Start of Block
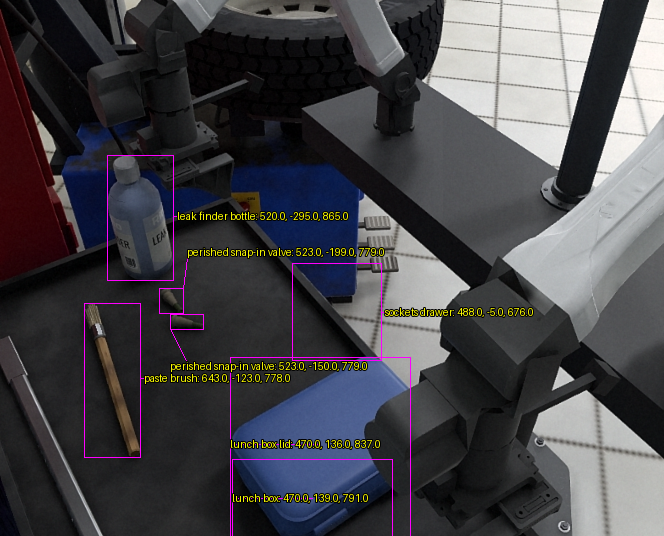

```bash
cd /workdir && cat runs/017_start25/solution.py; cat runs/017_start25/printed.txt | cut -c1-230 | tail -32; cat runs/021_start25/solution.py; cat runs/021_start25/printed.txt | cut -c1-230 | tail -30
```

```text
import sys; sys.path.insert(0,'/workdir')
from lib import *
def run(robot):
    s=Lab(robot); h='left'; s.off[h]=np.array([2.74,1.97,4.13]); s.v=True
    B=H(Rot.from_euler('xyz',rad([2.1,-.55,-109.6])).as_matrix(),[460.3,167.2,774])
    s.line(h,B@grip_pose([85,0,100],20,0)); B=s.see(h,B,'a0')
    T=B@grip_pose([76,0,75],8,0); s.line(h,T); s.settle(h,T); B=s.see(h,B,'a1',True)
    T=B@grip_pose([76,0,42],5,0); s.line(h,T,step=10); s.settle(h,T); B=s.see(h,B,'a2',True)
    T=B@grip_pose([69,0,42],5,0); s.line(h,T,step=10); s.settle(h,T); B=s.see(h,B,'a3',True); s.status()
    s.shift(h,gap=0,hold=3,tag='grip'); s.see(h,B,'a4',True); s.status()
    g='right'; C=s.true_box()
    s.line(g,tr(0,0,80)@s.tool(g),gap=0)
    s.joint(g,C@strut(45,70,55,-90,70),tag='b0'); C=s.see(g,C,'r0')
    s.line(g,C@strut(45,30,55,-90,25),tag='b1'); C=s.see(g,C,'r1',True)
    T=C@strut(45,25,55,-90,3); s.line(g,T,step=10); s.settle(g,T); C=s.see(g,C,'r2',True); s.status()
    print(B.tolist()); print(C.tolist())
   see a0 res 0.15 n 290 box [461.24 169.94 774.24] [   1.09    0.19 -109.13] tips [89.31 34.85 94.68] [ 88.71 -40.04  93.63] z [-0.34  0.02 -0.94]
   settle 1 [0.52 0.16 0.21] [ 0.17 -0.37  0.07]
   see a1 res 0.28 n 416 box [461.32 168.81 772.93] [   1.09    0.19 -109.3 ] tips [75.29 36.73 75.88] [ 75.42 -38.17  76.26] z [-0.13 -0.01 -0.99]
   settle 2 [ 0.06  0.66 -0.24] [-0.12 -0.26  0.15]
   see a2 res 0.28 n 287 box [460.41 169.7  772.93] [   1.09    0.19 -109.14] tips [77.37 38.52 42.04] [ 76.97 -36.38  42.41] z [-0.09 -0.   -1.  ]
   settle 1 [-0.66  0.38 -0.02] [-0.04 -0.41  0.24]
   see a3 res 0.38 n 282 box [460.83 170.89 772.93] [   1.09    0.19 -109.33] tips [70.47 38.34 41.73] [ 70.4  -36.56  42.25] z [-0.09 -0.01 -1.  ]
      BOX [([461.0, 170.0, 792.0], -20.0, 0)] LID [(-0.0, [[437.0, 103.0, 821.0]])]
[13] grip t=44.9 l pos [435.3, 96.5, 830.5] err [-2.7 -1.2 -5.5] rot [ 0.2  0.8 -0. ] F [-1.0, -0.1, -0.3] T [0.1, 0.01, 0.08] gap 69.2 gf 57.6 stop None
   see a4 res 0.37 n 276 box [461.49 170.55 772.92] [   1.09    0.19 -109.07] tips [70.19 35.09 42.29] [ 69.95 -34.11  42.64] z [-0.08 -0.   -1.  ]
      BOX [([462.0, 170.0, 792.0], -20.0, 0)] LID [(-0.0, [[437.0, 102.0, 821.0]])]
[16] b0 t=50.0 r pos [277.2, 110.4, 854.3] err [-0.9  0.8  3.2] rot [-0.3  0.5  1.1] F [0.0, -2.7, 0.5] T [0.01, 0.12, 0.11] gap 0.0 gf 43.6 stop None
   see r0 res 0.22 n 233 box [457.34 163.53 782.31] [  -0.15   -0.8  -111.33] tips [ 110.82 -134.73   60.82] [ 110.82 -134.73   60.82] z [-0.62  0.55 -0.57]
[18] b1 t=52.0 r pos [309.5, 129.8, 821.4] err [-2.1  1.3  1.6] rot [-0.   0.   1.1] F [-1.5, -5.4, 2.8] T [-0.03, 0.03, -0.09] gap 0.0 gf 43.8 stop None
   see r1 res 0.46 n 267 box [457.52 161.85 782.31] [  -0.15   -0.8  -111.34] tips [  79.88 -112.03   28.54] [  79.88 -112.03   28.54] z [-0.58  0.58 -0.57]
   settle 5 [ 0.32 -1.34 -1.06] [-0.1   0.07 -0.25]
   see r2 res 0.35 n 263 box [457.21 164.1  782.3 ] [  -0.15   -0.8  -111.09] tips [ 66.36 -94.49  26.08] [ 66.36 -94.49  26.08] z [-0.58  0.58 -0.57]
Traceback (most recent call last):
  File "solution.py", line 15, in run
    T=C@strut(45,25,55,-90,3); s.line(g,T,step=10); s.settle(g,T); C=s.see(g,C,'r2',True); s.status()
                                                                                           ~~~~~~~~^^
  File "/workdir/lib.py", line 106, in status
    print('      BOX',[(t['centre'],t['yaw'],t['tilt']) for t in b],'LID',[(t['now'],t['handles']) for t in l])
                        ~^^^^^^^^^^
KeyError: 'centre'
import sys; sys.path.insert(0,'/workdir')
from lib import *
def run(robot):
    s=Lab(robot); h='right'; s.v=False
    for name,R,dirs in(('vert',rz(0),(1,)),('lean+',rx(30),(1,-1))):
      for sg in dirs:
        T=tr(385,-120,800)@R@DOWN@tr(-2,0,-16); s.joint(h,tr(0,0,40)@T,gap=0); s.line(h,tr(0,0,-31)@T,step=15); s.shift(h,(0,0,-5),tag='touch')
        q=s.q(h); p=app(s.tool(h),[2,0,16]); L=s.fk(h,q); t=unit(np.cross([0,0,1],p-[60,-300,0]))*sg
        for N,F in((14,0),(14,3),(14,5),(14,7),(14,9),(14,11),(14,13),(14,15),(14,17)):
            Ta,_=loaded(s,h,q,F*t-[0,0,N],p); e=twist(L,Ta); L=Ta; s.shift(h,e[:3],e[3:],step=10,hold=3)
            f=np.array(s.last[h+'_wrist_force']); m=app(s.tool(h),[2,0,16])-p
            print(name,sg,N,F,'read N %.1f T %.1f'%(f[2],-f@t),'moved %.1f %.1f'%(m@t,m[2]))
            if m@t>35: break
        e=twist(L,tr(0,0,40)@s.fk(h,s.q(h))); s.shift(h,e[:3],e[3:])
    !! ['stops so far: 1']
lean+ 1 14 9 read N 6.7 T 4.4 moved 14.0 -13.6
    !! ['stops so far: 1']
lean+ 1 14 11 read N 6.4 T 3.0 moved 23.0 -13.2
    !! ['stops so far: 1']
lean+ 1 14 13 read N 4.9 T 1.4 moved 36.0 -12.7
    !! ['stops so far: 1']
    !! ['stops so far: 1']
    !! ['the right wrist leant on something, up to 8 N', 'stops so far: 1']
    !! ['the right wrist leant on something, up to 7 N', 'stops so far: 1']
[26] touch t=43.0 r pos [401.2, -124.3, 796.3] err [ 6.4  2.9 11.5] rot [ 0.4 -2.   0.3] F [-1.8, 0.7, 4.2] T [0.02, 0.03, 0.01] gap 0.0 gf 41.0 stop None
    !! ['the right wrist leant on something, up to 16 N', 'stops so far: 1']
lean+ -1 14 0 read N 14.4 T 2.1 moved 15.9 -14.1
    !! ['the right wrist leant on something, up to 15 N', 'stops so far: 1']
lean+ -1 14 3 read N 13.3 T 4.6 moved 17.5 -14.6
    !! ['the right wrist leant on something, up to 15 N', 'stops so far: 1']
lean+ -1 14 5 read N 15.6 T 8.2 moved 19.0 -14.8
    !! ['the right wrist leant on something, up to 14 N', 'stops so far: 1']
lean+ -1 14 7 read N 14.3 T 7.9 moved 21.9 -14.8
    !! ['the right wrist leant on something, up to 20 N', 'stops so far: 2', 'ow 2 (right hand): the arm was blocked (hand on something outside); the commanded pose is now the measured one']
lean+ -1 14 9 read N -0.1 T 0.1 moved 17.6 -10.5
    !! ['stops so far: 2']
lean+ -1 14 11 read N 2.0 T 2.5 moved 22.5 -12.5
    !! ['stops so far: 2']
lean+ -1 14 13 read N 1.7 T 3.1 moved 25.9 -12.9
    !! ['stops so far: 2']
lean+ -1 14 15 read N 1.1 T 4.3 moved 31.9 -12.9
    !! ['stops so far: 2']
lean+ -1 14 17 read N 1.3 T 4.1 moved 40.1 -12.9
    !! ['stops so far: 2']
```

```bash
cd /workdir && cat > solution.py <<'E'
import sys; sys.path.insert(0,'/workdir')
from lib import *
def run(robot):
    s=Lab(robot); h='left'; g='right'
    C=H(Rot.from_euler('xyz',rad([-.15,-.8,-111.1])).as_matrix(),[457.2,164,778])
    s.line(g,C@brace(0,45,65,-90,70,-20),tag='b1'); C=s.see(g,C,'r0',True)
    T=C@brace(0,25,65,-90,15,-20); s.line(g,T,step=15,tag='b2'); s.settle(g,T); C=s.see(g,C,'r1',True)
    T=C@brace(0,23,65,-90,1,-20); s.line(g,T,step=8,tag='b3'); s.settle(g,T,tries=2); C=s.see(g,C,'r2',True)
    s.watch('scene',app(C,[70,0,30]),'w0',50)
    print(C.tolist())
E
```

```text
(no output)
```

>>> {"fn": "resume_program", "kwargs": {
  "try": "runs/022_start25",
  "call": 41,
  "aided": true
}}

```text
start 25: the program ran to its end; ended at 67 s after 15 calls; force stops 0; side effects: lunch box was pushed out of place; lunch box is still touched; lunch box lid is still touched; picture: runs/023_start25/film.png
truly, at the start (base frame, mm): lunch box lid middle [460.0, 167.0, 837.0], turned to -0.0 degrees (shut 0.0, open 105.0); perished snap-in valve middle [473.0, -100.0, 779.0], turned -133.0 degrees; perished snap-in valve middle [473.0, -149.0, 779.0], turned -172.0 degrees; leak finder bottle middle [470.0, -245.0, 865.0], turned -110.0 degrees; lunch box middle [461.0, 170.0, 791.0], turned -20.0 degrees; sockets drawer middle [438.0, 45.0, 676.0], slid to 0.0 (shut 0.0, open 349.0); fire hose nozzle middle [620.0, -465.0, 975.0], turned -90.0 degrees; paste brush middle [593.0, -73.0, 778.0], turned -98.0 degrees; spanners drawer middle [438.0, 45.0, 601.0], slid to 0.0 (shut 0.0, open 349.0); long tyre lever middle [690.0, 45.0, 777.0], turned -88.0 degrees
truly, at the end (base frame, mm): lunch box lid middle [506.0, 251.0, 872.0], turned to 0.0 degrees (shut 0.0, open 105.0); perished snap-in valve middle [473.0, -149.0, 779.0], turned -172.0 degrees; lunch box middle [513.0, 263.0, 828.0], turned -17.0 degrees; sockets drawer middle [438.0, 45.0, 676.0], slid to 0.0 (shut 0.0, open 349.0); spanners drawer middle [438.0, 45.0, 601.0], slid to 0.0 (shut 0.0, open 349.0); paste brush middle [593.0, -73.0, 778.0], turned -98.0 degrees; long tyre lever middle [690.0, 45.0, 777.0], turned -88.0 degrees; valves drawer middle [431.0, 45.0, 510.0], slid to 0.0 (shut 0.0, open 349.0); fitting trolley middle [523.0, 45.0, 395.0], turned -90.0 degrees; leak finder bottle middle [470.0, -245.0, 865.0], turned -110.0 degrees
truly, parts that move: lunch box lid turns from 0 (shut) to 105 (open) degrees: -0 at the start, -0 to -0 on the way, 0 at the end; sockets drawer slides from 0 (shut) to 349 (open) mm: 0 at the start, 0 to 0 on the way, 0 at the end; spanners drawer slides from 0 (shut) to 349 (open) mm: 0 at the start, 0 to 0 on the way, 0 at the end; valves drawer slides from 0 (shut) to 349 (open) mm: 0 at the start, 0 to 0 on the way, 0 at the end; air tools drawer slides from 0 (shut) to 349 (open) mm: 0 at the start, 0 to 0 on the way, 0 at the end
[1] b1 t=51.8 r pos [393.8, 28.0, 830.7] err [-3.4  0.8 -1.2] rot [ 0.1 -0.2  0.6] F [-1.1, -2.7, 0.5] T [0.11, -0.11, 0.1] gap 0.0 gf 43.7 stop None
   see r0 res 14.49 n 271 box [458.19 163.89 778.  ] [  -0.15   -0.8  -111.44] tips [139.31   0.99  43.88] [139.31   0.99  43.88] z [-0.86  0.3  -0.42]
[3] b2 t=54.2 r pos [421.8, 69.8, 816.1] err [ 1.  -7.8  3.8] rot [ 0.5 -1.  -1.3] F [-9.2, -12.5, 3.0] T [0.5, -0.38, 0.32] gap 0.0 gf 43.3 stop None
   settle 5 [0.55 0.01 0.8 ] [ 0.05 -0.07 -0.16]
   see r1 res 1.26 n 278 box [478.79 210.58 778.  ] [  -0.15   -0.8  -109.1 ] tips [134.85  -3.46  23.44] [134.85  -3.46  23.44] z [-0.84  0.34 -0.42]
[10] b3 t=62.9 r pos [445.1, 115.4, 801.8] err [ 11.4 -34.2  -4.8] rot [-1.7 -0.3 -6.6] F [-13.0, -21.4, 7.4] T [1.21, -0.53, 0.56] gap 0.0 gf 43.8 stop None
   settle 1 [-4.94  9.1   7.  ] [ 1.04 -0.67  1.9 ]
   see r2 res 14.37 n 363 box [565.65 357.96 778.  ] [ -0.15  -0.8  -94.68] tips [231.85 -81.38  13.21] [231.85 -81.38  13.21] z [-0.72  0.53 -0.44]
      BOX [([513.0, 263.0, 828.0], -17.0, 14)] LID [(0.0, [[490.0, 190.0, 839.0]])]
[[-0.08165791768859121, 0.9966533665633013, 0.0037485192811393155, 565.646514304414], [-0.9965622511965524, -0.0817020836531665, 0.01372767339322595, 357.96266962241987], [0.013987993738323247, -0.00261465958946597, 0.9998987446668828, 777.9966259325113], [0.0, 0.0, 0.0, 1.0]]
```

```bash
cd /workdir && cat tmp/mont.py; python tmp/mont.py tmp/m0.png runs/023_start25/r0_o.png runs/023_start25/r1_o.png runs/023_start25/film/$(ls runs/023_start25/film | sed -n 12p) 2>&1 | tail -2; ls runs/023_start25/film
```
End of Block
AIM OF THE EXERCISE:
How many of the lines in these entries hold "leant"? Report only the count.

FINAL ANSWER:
7